A @mariafarinhafilmsbr nasceu em 2008 com o propósito de criar projetos audiovisuais com causas. Nascemos dentro de uma ONG, nossos documentários “Muito Além do Peso”, “O Começo da Vida”, “Criança, Alma do Negócio” foram temas de ENEM e campanhas da UNICEF. Há oito anos a urgência da emergência climática nos incomodava e seu relógio minguante já era desesperador, tivemos a ideia de levar nossa veia ativista para a ficção, com o intuito de falar com um número de pessoas ainda maior do que falávamos através dos nossos documentários. Criar personagens, tramas, tornar as narrativas críveis e tocantes era o nosso novo maior desafio quando escolhemos explorar o universo da dramaturgia.

Quantas vezes já não nos formamos em medicina com “Sob Pressão”, “E.R” ou “Greys Anatomy”? Com “Suits” ou “The Goodwife” todos acreditamos entender do complexo mundo do direito. Sem contarmos as discussões políticas baseadas em “House Of Cards” ou as dúvidas sobre casos criminais com o que aprendemos em “CSI”. “Aruanas” foi criada para explorar esse universo das instituições ambientais e as figuras que estão na linha de frente, repletas de camadas, humanidades e um único objetivo: defender o meio ambiente. Sabemos o potencial inspirador de palavras, histórias e ações – e como essa somatória pode mudar o mundo. Quando damos nome a uma questão, ela passa a existir mais concretamente. E se ela se torna visível e assim, pode ser questionada, modificada.

Foram anos de pesquisas em ONGs parceiras, como Greenpeace e Instituto Alana. Horas e mais horas de entrevistas com grandes nomes do ativismo. O mergulho em notícias e leituras e nosso trabalho anterior com documentários nos trouxe a noção de que a sinopse que construíamos exigia diversidade, representatividade e um compromisso muito sério com a realidade daquelas pessoas e situações que decidimos retratar.

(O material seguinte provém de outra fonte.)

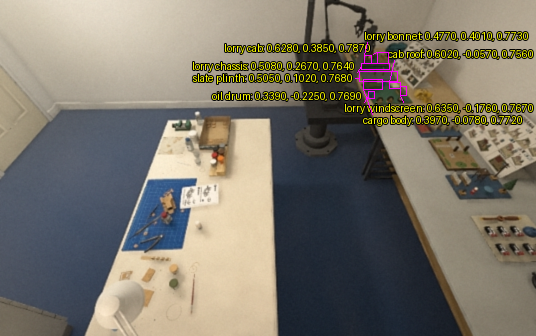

Ativismo é sinônimo de ação. Para ter mudanças é necessário agir, transformar e ressignificar. Para isso, começamos pelos bastidores: protagonismo feminino – entre as atrizes principais, três negras; aproximadamente 37% do elenco formado por atores do Amazonas; elenco indígena; uso da língua da etnia tukana. Sem contar a equipe de produção, cuja a metade foi formada por mulheres, e também contou com a expertise de profissionais audiovisuais de Manaus.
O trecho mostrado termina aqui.